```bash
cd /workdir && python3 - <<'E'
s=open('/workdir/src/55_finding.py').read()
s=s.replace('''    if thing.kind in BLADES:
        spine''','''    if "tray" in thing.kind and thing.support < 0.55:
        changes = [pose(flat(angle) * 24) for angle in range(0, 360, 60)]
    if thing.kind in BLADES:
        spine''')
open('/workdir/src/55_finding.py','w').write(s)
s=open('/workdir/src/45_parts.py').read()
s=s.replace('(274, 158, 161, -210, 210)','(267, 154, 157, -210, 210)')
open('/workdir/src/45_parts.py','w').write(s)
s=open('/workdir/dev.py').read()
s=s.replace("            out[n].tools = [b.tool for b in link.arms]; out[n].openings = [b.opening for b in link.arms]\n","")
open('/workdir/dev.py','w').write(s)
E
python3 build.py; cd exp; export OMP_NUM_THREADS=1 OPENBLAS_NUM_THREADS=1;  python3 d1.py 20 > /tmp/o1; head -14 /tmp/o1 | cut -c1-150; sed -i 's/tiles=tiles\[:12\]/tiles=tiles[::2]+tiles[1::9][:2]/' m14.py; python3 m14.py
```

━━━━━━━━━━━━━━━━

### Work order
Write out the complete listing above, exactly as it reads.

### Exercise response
```bash
cd /workdir && python3 - <<'E'
s=open('/workdir/src/55_finding.py').read()
s=s.replace('''    if thing.kind in BLADES:
        spine''','''    if "tray" in thing.kind and thing.support < 0.55:
        changes = [pose(flat(angle) * 24) for angle in range(0, 360, 60)]
    if thing.kind in BLADES:
        spine''')
open('/workdir/src/55_finding.py','w').write(s)
s=open('/workdir/src/45_parts.py').read()
s=s.replace('(274, 158, 161, -210, 210)','(267, 154, 157, -210, 210)')
open('/workdir/src/45_parts.py','w').write(s)
s=open('/workdir/dev.py').read()
s=s.replace("            out[n].tools = [b.tool for b in link.arms]; out[n].openings = [b.opening for b in link.arms]\n","")
open('/workdir/dev.py','w').write(s)
E
python3 build.py; cd exp; export OMP_NUM_THREADS=1 OPENBLAS_NUM_THREADS=1;  python3 d1.py 20 > /tmp/o1; head -14 /tmp/o1 | cut -c1-150; sed -i 's/tiles=tiles\[:12\]/tiles=tiles[::2]+tiles[1::9][:2]/' m14.py; python3 m14.py
```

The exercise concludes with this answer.